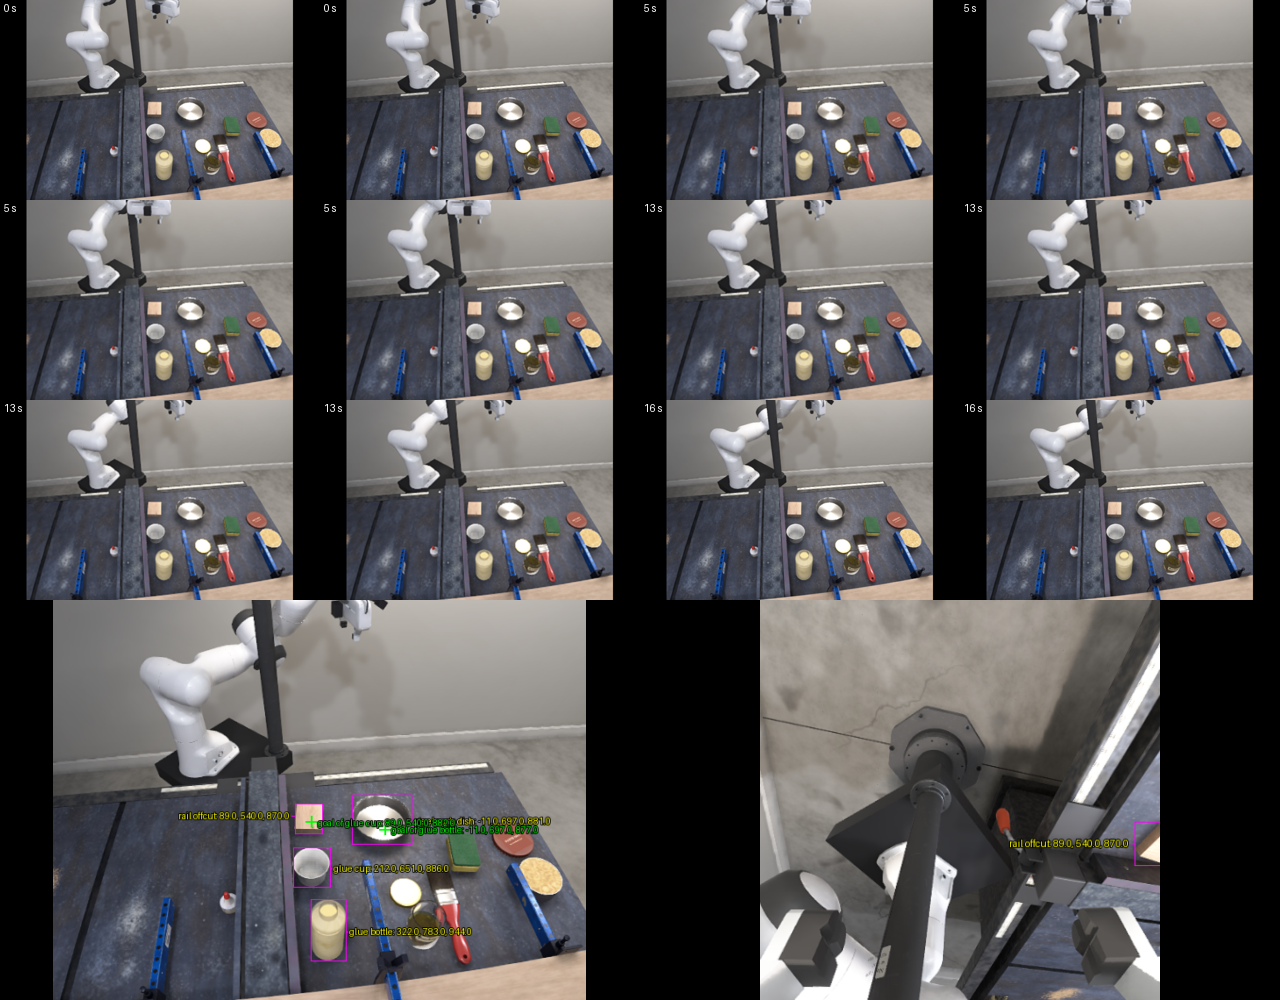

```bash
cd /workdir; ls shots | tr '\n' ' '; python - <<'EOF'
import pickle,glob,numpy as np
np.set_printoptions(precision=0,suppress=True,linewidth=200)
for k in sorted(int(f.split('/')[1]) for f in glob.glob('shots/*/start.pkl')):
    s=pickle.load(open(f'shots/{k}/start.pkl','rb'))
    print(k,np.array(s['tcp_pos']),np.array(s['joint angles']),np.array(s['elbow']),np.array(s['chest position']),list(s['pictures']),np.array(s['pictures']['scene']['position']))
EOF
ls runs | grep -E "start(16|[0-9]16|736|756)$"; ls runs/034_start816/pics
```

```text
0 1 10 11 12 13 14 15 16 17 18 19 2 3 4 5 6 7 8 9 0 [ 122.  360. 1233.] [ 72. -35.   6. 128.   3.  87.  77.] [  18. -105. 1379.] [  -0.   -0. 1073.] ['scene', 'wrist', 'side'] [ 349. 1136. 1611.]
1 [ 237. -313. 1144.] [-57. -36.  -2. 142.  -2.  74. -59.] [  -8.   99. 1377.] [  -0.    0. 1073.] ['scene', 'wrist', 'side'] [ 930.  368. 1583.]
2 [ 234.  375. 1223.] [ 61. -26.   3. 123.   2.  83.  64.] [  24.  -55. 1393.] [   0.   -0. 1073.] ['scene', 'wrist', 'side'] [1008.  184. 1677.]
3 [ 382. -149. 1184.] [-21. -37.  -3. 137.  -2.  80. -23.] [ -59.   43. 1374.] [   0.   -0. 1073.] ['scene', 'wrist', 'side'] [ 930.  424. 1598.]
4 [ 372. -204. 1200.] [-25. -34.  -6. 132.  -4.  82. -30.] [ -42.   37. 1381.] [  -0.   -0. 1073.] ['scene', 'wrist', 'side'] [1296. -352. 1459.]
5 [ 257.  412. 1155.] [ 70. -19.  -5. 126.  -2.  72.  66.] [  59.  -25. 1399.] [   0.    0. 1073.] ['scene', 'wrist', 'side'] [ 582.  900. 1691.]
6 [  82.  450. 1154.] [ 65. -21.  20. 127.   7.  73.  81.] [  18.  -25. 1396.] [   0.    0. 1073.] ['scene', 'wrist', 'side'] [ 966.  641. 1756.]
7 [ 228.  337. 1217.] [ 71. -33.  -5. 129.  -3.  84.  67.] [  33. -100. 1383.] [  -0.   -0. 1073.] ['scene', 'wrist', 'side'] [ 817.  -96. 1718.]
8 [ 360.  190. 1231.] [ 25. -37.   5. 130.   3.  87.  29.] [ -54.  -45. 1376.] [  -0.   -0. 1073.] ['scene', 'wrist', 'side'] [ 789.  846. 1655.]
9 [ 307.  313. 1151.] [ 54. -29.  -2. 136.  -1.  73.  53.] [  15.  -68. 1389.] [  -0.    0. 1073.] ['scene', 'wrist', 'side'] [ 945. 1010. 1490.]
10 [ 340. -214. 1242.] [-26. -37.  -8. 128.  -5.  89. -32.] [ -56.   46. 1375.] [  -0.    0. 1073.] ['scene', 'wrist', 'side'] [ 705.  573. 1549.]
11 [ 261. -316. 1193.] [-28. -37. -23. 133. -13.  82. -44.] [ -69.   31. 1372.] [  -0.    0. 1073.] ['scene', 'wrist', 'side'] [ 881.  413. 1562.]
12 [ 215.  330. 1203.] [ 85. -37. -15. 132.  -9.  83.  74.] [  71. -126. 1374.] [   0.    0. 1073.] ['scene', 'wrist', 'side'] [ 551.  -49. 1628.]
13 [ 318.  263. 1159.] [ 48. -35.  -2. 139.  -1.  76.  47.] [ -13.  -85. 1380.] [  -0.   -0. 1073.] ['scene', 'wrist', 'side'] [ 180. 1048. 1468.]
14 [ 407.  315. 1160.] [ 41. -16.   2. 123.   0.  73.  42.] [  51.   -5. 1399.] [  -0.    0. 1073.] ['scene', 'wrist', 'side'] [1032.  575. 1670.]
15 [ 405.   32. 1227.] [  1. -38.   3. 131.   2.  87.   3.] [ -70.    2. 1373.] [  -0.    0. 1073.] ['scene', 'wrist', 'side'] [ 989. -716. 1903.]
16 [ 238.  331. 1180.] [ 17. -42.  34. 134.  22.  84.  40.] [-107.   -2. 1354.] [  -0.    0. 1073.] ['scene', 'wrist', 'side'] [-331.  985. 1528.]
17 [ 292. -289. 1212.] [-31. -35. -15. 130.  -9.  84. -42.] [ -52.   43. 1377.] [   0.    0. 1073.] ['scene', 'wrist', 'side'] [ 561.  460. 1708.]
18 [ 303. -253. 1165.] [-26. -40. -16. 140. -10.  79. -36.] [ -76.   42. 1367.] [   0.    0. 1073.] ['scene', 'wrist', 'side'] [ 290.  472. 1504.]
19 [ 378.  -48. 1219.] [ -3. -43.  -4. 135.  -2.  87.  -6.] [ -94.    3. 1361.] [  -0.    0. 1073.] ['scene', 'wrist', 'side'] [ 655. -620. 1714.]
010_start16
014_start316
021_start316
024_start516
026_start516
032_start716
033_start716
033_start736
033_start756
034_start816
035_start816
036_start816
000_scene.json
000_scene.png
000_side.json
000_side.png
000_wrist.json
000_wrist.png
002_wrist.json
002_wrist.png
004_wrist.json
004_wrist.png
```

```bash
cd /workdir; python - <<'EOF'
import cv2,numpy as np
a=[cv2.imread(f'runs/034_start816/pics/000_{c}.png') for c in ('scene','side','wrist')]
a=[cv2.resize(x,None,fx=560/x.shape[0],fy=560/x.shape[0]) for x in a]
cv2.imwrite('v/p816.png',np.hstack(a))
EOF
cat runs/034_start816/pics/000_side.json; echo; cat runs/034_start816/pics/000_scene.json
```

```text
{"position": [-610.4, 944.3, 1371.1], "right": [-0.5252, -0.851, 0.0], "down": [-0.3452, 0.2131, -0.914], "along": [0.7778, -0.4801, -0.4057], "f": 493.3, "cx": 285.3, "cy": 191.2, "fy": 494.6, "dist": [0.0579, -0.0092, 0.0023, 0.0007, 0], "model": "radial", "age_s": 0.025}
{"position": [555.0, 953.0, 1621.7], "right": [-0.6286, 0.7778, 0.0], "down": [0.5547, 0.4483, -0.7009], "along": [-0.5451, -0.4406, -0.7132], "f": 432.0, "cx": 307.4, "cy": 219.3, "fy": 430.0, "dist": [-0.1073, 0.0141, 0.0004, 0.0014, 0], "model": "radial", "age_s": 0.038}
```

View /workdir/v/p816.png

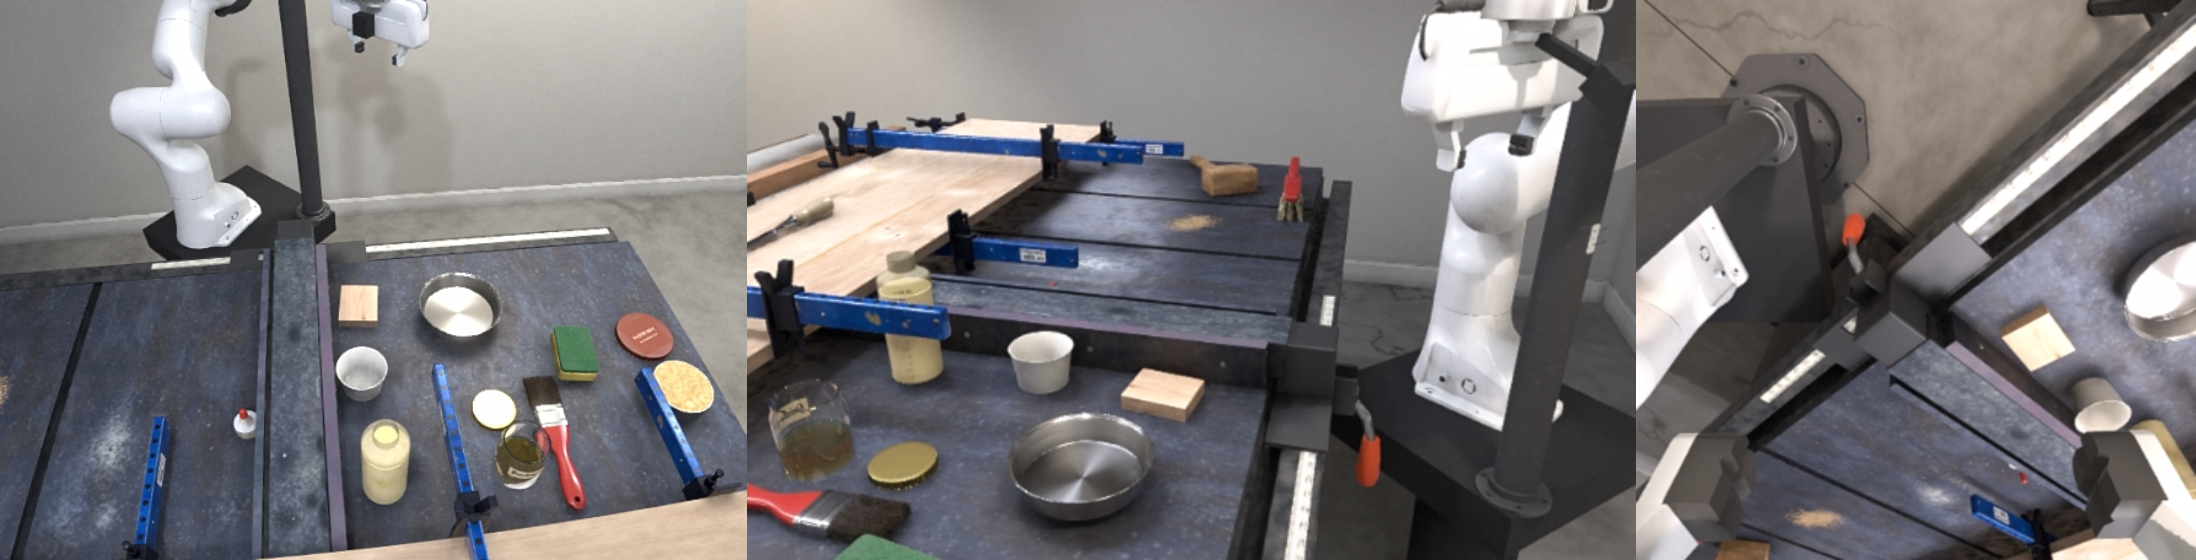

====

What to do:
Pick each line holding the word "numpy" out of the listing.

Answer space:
import pickle,glob,numpy as np
import cv2,numpy as np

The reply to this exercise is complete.